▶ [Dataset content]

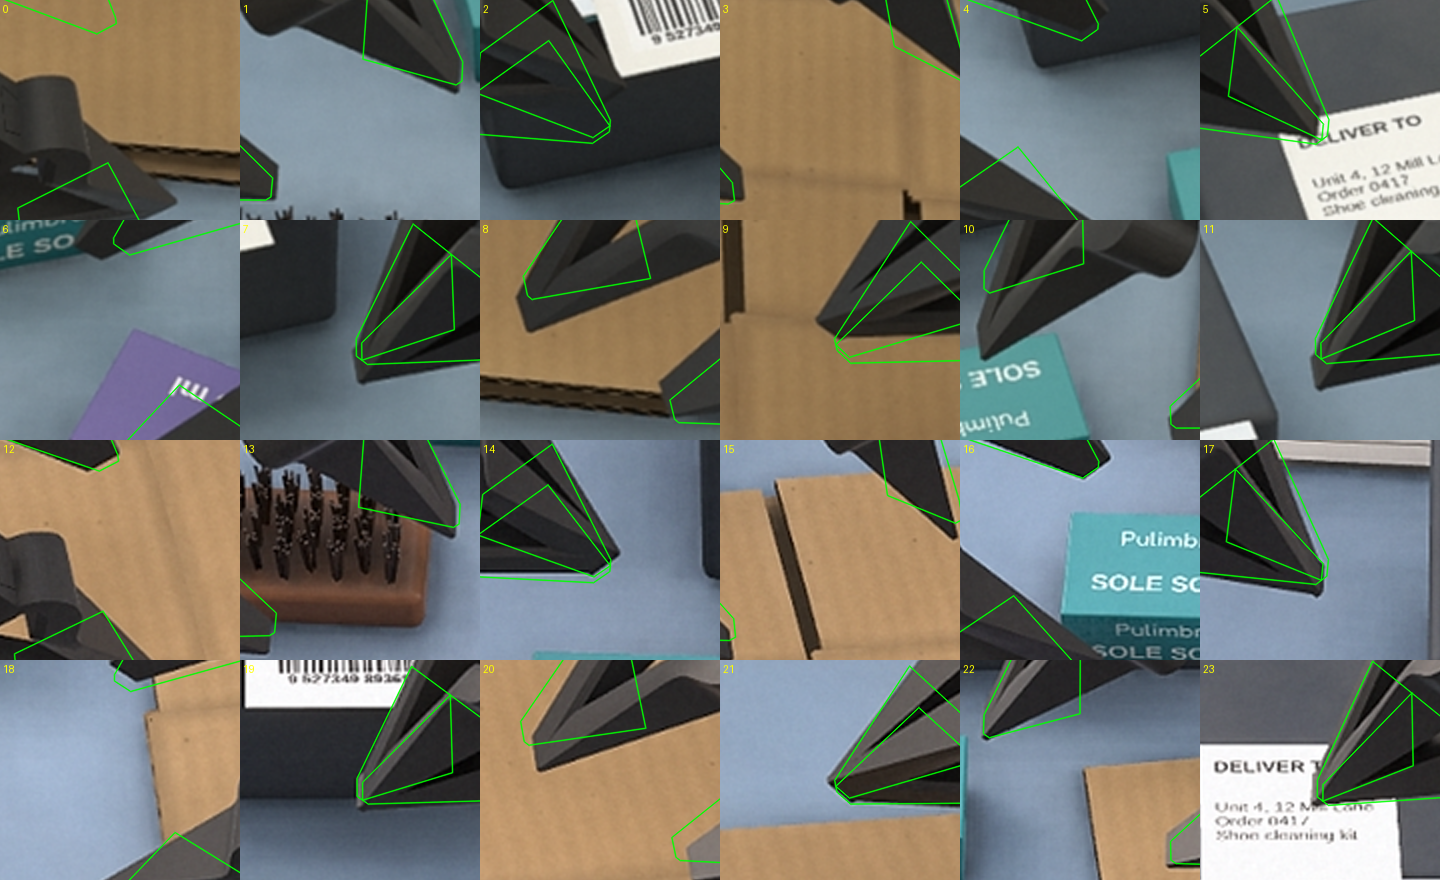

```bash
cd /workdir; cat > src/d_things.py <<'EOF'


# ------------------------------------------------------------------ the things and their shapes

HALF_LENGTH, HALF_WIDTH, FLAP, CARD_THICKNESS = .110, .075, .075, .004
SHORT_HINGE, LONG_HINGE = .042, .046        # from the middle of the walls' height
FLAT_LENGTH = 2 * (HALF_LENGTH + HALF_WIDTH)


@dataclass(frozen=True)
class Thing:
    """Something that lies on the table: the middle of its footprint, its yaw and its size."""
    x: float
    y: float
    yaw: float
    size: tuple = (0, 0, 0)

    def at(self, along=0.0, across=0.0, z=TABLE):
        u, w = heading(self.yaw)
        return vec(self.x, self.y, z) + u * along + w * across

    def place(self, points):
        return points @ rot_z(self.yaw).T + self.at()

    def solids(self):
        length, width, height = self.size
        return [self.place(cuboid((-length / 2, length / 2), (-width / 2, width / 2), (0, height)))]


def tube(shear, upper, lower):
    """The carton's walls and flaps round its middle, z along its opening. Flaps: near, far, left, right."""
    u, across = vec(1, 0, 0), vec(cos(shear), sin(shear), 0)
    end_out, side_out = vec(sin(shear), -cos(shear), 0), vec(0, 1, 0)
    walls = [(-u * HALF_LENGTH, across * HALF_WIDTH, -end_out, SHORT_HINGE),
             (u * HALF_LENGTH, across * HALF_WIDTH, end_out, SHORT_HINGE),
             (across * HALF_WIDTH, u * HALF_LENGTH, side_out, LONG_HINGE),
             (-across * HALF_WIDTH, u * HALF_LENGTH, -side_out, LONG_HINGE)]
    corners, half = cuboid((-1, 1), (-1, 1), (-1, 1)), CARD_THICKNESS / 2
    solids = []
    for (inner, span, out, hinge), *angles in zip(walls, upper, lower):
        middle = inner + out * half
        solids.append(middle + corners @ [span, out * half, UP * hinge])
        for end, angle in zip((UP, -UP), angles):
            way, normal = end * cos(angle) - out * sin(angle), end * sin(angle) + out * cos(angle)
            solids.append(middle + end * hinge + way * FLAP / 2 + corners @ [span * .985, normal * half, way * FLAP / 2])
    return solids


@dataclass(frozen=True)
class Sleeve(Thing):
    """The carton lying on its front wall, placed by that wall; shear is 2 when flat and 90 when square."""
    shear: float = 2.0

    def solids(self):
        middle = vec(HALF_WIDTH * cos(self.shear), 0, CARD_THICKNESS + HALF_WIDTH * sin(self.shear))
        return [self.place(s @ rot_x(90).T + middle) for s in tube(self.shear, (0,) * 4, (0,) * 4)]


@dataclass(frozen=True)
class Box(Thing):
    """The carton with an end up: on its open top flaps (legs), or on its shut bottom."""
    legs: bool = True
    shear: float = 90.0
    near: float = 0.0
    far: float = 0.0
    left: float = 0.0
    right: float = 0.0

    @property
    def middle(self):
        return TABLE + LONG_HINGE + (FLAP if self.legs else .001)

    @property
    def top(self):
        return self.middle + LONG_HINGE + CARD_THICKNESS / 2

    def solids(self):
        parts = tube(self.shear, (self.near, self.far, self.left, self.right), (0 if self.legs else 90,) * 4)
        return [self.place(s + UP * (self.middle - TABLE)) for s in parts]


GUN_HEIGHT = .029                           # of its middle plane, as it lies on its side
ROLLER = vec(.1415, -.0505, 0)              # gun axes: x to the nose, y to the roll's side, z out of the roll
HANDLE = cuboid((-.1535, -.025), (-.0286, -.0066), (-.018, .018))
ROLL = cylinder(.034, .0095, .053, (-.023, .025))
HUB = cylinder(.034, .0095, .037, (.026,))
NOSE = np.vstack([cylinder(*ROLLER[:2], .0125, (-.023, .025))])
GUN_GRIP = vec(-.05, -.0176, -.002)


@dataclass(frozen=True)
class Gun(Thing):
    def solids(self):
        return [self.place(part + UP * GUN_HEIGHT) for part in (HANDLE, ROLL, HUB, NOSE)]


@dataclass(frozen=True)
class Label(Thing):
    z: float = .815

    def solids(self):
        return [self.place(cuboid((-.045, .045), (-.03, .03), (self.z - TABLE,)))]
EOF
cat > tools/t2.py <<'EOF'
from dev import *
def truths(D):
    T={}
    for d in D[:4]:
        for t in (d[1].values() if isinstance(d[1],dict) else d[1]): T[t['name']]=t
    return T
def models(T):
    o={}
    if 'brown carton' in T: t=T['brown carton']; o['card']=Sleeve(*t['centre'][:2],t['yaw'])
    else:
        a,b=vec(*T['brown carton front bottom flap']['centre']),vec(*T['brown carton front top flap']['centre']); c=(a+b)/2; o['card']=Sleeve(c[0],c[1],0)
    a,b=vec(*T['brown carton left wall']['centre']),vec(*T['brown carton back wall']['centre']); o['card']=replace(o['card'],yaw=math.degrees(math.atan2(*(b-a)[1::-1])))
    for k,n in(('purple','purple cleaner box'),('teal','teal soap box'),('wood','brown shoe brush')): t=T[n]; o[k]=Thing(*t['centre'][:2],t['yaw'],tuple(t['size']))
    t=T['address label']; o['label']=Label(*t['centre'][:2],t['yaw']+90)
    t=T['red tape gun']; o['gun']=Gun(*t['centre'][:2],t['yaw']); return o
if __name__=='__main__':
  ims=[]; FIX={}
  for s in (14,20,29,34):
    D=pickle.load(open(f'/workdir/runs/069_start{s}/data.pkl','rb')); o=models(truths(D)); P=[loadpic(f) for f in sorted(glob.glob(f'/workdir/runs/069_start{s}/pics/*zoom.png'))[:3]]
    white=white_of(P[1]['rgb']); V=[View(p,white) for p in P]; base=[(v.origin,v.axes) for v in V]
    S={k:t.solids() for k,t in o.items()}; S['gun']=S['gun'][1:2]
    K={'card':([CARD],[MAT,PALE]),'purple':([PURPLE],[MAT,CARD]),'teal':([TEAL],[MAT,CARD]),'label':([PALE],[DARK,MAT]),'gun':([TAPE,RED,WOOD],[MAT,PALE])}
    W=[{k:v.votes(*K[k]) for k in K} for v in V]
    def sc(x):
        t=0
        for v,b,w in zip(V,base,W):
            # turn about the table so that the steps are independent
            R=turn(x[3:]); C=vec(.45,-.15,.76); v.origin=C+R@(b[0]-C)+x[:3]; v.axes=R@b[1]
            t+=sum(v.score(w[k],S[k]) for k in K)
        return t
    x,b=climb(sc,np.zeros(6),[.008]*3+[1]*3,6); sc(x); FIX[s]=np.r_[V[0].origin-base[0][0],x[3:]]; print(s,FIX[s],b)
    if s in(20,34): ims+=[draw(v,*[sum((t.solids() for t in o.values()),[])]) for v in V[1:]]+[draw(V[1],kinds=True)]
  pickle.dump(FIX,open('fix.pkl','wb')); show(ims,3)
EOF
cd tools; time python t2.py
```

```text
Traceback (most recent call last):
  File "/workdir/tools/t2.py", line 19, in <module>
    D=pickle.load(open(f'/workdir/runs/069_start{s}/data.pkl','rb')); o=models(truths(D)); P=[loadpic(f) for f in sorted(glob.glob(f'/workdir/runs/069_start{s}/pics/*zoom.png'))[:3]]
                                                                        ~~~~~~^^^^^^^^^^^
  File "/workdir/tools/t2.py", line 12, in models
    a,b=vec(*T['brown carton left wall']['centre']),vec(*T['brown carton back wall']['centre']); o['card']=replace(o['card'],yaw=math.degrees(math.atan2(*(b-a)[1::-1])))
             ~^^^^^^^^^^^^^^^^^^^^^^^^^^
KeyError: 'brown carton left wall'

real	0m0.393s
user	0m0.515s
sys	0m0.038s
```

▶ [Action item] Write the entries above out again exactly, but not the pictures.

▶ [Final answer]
```bash
cd /workdir; cat > src/d_things.py <<'EOF'


# ------------------------------------------------------------------ the things and their shapes

HALF_LENGTH, HALF_WIDTH, FLAP, CARD_THICKNESS = .110, .075, .075, .004
SHORT_HINGE, LONG_HINGE = .042, .046        # from the middle of the walls' height
FLAT_LENGTH = 2 * (HALF_LENGTH + HALF_WIDTH)


@dataclass(frozen=True)
class Thing:
    """Something that lies on the table: the middle of its footprint, its yaw and its size."""
    x: float
    y: float
    yaw: float
    size: tuple = (0, 0, 0)

    def at(self, along=0.0, across=0.0, z=TABLE):
        u, w = heading(self.yaw)
        return vec(self.x, self.y, z) + u * along + w * across

    def place(self, points):
        return points @ rot_z(self.yaw).T + self.at()

    def solids(self):
        length, width, height = self.size
        return [self.place(cuboid((-length / 2, length / 2), (-width / 2, width / 2), (0, height)))]


def tube(shear, upper, lower):
    """The carton's walls and flaps round its middle, z along its opening. Flaps: near, far, left, right."""
    u, across = vec(1, 0, 0), vec(cos(shear), sin(shear), 0)
    end_out, side_out = vec(sin(shear), -cos(shear), 0), vec(0, 1, 0)
    walls = [(-u * HALF_LENGTH, across * HALF_WIDTH, -end_out, SHORT_HINGE),
             (u * HALF_LENGTH, across * HALF_WIDTH, end_out, SHORT_HINGE),
             (across * HALF_WIDTH, u * HALF_LENGTH, side_out, LONG_HINGE),
             (-across * HALF_WIDTH, u * HALF_LENGTH, -side_out, LONG_HINGE)]
    corners, half = cuboid((-1, 1), (-1, 1), (-1, 1)), CARD_THICKNESS / 2
    solids = []
    for (inner, span, out, hinge), *angles in zip(walls, upper, lower):
        middle = inner + out * half
        solids.append(middle + corners @ [span, out * half, UP * hinge])
        for end, angle in zip((UP, -UP), angles):
            way, normal = end * cos(angle) - out * sin(angle), end * sin(angle) + out * cos(angle)
            solids.append(middle + end * hinge + way * FLAP / 2 + corners @ [span * .985, normal * half, way * FLAP / 2])
    return solids


@dataclass(frozen=True)
class Sleeve(Thing):
    """The carton lying on its front wall, placed by that wall; shear is 2 when flat and 90 when square."""
    shear: float = 2.0

    def solids(self):
        middle = vec(HALF_WIDTH * cos(self.shear), 0, CARD_THICKNESS + HALF_WIDTH * sin(self.shear))
        return [self.place(s @ rot_x(90).T + middle) for s in tube(self.shear, (0,) * 4, (0,) * 4)]


@dataclass(frozen=True)
class Box(Thing):
    """The carton with an end up: on its open top flaps (legs), or on its shut bottom."""
    legs: bool = True
    shear: float = 90.0
    near: float = 0.0
    far: float = 0.0
    left: float = 0.0
    right: float = 0.0

    @property
    def middle(self):
        return TABLE + LONG_HINGE + (FLAP if self.legs else .001)

    @property
    def top(self):
        return self.middle + LONG_HINGE + CARD_THICKNESS / 2

    def solids(self):
        parts = tube(self.shear, (self.near, self.far, self.left, self.right), (0 if self.legs else 90,) * 4)
        return [self.place(s + UP * (self.middle - TABLE)) for s in parts]


GUN_HEIGHT = .029                           # of its middle plane, as it lies on its side
ROLLER = vec(.1415, -.0505, 0)              # gun axes: x to the nose, y to the roll's side, z out of the roll
HANDLE = cuboid((-.1535, -.025), (-.0286, -.0066), (-.018, .018))
ROLL = cylinder(.034, .0095, .053, (-.023, .025))
HUB = cylinder(.034, .0095, .037, (.026,))
NOSE = np.vstack([cylinder(*ROLLER[:2], .0125, (-.023, .025))])
GUN_GRIP = vec(-.05, -.0176, -.002)


@dataclass(frozen=True)
class Gun(Thing):
    def solids(self):
        return [self.place(part + UP * GUN_HEIGHT) for part in (HANDLE, ROLL, HUB, NOSE)]


@dataclass(frozen=True)
class Label(Thing):
    z: float = .815

    def solids(self):
        return [self.place(cuboid((-.045, .045), (-.03, .03), (self.z - TABLE,)))]
EOF
cat > tools/t2.py <<'EOF'
from dev import *
def truths(D):
    T={}
    for d in D[:4]:
        for t in (d[1].values() if isinstance(d[1],dict) else d[1]): T[t['name']]=t
    return T
def models(T):
    o={}
    if 'brown carton' in T: t=T['brown carton']; o['card']=Sleeve(*t['centre'][:2],t['yaw'])
    else:
        a,b=vec(*T['brown carton front bottom flap']['centre']),vec(*T['brown carton front top flap']['centre']); c=(a+b)/2; o['card']=Sleeve(c[0],c[1],0)
    a,b=vec(*T['brown carton left wall']['centre']),vec(*T['brown carton back wall']['centre']); o['card']=replace(o['card'],yaw=math.degrees(math.atan2(*(b-a)[1::-1])))
    for k,n in(('purple','purple cleaner box'),('teal','teal soap box'),('wood','brown shoe brush')): t=T[n]; o[k]=Thing(*t['centre'][:2],t['yaw'],tuple(t['size']))
    t=T['address label']; o['label']=Label(*t['centre'][:2],t['yaw']+90)
    t=T['red tape gun']; o['gun']=Gun(*t['centre'][:2],t['yaw']); return o
if __name__=='__main__':
  ims=[]; FIX={}
  for s in (14,20,29,34):
    D=pickle.load(open(f'/workdir/runs/069_start{s}/data.pkl','rb')); o=models(truths(D)); P=[loadpic(f) for f in sorted(glob.glob(f'/workdir/runs/069_start{s}/pics/*zoom.png'))[:3]]
    white=white_of(P[1]['rgb']); V=[View(p,white) for p in P]; base=[(v.origin,v.axes) for v in V]
    S={k:t.solids() for k,t in o.items()}; S['gun']=S['gun'][1:2]
    K={'card':([CARD],[MAT,PALE]),'purple':([PURPLE],[MAT,CARD]),'teal':([TEAL],[MAT,CARD]),'label':([PALE],[DARK,MAT]),'gun':([TAPE,RED,WOOD],[MAT,PALE])}
    W=[{k:v.votes(*K[k]) for k in K} for v in V]
    def sc(x):
        t=0
        for v,b,w in zip(V,base,W):
            # turn about the table so that the steps are independent
            R=turn(x[3:]); C=vec(.45,-.15,.76); v.origin=C+R@(b[0]-C)+x[:3]; v.axes=R@b[1]
            t+=sum(v.score(w[k],S[k]) for k in K)
        return t
    x,b=climb(sc,np.zeros(6),[.008]*3+[1]*3,6); sc(x); FIX[s]=np.r_[V[0].origin-base[0][0],x[3:]]; print(s,FIX[s],b)
    if s in(20,34): ims+=[draw(v,*[sum((t.solids() for t in o.values()),[])]) for v in V[1:]]+[draw(V[1],kinds=True)]
  pickle.dump(FIX,open('fix.pkl','wb')); show(ims,3)
EOF
cd tools; time python t2.py
```

```text
Traceback (most recent call last):
  File "/workdir/tools/t2.py", line 19, in <module>
    D=pickle.load(open(f'/workdir/runs/069_start{s}/data.pkl','rb')); o=models(truths(D)); P=[loadpic(f) for f in sorted(glob.glob(f'/workdir/runs/069_start{s}/pics/*zoom.png'))[:3]]
                                                                        ~~~~~~^^^^^^^^^^^
  File "/workdir/tools/t2.py", line 12, in models
    a,b=vec(*T['brown carton left wall']['centre']),vec(*T['brown carton back wall']['centre']); o['card']=replace(o['card'],yaw=math.degrees(math.atan2(*(b-a)[1::-1])))
             ~^^^^^^^^^^^^^^^^^^^^^^^^^^
KeyError: 'brown carton left wall'

real	0m0.393s
user	0m0.515s
sys	0m0.038s
```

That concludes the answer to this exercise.